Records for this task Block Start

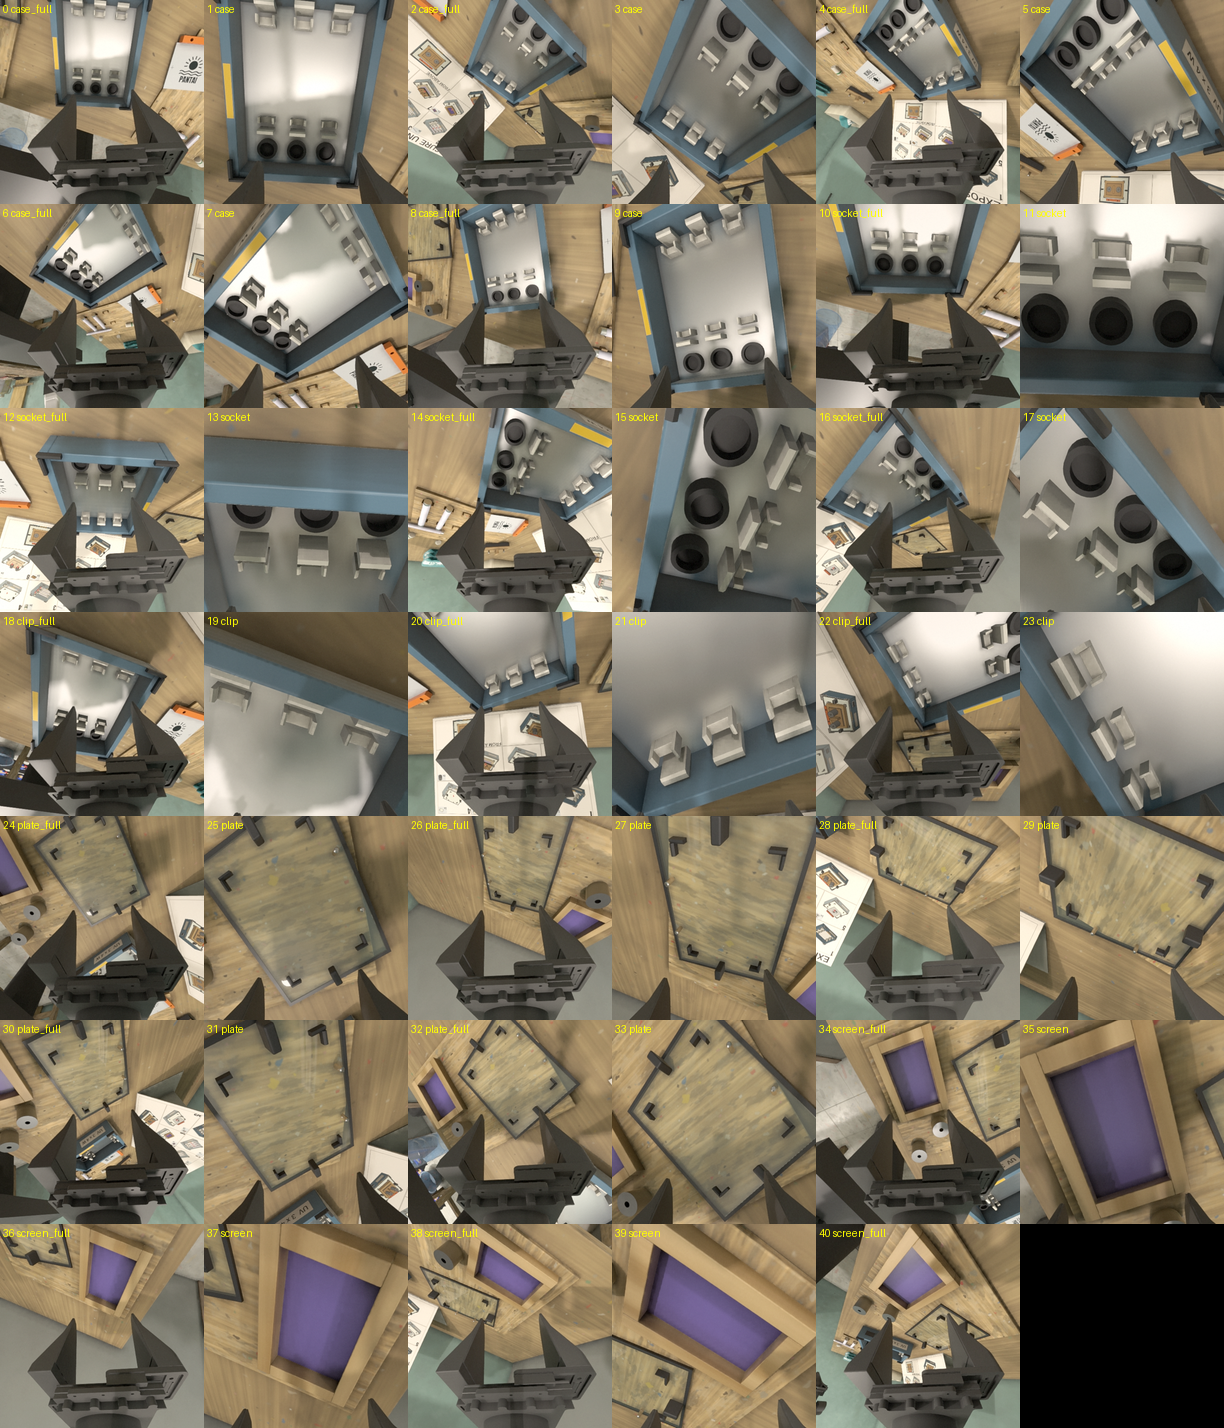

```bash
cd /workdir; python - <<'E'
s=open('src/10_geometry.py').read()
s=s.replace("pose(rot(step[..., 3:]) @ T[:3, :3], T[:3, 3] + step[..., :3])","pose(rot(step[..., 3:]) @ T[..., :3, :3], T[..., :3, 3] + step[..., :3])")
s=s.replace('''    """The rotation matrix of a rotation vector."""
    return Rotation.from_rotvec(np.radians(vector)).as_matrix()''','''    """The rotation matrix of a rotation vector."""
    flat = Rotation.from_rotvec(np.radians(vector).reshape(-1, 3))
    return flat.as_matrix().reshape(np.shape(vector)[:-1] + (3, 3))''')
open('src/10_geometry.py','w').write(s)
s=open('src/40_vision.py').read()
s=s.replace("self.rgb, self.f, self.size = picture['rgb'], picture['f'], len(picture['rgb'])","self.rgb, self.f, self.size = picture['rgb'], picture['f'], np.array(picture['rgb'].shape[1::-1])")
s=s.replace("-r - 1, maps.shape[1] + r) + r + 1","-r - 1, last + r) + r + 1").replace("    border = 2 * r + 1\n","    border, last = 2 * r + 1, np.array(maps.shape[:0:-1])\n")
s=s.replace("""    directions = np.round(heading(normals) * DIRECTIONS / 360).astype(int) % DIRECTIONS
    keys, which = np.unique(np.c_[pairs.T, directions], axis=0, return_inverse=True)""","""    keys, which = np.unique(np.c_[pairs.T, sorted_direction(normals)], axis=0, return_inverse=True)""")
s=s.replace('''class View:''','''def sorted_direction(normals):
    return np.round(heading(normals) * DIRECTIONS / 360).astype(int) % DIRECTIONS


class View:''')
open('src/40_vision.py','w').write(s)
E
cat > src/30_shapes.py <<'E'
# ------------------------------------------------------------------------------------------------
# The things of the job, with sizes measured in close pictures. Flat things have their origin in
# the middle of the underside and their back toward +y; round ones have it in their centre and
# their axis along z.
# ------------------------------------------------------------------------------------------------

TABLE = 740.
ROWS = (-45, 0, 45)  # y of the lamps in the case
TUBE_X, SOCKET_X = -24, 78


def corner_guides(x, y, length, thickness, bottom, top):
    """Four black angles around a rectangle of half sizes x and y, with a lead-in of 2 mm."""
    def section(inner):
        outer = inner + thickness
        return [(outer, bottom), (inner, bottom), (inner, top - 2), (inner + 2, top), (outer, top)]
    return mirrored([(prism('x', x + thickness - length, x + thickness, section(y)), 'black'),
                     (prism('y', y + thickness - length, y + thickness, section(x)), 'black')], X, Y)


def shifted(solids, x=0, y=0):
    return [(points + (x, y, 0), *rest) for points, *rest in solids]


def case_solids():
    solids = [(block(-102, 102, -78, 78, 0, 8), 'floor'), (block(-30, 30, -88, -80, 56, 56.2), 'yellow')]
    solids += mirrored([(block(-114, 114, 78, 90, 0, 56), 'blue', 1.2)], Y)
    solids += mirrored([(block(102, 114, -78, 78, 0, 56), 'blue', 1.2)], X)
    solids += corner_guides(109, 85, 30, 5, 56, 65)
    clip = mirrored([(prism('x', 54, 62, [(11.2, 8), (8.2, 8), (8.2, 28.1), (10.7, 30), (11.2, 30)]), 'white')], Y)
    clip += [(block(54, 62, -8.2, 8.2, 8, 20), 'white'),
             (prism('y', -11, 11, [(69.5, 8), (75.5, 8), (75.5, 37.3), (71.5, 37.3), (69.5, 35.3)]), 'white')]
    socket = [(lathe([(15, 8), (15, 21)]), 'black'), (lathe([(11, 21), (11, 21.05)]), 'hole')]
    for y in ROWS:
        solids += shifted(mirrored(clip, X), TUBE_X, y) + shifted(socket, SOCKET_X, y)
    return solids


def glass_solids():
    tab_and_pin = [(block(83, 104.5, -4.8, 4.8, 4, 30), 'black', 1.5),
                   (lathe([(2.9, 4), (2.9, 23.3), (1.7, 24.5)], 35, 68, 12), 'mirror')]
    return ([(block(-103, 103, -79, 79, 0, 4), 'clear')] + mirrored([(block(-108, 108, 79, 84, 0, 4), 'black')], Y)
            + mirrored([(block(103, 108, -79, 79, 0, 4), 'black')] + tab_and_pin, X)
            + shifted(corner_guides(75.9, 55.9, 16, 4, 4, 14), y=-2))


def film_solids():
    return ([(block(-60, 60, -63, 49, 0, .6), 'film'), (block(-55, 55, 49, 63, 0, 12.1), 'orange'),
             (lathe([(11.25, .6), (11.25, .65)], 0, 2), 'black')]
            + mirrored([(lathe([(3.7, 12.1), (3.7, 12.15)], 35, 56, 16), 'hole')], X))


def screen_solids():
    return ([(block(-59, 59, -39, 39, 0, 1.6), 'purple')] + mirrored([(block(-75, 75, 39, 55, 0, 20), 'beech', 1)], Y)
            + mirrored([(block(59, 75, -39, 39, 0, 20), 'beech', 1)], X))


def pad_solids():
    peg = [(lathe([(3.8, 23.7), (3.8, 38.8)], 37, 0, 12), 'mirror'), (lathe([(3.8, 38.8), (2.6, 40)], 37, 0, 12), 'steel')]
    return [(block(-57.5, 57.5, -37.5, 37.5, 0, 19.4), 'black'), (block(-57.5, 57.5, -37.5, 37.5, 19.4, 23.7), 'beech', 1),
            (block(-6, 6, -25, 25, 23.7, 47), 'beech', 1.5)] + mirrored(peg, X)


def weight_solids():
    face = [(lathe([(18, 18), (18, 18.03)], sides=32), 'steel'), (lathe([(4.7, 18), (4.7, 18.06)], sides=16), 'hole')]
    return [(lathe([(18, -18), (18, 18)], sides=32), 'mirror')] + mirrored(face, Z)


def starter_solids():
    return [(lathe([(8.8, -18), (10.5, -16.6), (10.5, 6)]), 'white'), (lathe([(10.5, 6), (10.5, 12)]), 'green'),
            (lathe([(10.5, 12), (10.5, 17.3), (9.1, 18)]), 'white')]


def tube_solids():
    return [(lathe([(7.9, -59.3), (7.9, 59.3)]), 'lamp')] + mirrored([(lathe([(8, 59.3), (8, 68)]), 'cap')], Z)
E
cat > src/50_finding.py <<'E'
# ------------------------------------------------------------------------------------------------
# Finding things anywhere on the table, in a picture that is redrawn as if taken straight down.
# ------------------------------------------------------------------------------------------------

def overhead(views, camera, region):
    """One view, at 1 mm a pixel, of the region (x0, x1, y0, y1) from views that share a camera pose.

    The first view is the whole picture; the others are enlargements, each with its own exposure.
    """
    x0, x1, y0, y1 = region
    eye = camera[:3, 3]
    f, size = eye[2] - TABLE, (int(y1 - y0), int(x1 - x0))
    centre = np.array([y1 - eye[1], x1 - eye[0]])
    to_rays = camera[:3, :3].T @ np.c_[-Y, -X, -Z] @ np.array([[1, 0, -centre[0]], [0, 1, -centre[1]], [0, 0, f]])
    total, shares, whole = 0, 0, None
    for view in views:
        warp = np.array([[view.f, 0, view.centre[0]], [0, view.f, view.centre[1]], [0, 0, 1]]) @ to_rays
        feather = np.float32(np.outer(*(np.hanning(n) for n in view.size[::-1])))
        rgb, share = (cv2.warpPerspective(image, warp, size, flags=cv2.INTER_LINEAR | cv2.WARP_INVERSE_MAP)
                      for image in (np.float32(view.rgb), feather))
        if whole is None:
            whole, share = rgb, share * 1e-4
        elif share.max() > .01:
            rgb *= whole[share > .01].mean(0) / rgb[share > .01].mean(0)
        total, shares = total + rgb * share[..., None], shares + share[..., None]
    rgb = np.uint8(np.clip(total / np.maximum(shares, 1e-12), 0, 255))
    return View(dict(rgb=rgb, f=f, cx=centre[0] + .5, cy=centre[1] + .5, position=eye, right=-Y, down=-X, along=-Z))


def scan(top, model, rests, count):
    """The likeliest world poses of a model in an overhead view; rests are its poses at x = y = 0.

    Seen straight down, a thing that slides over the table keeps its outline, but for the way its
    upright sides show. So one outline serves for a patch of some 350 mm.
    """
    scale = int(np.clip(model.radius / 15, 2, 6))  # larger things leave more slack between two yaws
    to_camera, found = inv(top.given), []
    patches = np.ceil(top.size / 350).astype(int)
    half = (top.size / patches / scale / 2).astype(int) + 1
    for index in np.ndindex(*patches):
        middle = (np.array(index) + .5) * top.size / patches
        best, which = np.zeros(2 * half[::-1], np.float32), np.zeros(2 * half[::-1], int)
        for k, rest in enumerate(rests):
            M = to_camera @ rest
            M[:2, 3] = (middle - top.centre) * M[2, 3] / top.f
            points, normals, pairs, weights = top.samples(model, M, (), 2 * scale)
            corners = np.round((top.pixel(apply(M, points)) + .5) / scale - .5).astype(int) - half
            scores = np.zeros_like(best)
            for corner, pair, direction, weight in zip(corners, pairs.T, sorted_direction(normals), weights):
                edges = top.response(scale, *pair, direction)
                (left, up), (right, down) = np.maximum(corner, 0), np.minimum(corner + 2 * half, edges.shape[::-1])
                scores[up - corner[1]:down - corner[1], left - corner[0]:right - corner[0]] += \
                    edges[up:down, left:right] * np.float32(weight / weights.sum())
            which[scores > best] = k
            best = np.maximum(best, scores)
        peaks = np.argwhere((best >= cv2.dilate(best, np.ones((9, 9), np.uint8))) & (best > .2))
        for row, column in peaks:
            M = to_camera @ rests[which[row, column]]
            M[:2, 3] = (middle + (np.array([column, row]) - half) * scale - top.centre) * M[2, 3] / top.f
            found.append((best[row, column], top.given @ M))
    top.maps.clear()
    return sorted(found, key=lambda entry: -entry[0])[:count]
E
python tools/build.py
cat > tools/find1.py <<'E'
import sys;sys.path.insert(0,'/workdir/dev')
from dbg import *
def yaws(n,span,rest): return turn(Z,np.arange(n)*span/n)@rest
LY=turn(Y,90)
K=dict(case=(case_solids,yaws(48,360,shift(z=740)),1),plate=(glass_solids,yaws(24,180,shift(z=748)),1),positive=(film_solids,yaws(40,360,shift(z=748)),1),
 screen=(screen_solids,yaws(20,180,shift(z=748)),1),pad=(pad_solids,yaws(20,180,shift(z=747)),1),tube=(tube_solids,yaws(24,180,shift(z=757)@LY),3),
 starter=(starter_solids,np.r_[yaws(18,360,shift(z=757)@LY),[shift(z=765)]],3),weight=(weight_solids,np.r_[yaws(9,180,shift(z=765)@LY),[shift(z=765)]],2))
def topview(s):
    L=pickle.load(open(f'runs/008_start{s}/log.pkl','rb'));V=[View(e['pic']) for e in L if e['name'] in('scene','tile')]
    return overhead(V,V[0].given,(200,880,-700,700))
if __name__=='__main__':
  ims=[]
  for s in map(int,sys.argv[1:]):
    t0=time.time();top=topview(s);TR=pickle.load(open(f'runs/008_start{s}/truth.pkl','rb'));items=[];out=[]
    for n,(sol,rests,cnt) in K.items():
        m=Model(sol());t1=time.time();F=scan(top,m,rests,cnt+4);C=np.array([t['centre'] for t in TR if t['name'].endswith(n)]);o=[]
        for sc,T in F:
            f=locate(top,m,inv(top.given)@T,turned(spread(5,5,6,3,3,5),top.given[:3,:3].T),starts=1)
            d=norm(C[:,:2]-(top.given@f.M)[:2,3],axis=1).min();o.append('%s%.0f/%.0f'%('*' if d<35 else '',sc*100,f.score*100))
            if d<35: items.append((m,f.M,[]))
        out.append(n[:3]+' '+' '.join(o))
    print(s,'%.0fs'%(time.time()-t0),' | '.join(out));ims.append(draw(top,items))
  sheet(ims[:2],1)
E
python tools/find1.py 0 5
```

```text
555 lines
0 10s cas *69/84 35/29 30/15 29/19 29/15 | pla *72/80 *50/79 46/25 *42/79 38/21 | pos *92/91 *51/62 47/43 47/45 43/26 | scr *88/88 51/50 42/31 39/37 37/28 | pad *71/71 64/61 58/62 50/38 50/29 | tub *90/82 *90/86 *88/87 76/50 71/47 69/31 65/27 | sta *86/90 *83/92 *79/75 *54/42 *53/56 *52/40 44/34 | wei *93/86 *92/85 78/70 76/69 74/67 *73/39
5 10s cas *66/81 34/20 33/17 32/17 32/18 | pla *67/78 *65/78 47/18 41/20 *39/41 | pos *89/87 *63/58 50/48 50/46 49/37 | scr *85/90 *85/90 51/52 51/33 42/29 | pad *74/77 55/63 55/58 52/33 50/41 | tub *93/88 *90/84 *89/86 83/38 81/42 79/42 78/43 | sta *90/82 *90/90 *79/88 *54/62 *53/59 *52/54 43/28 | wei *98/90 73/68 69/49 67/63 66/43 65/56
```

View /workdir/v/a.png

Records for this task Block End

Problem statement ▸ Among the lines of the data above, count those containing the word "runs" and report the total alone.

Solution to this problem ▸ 2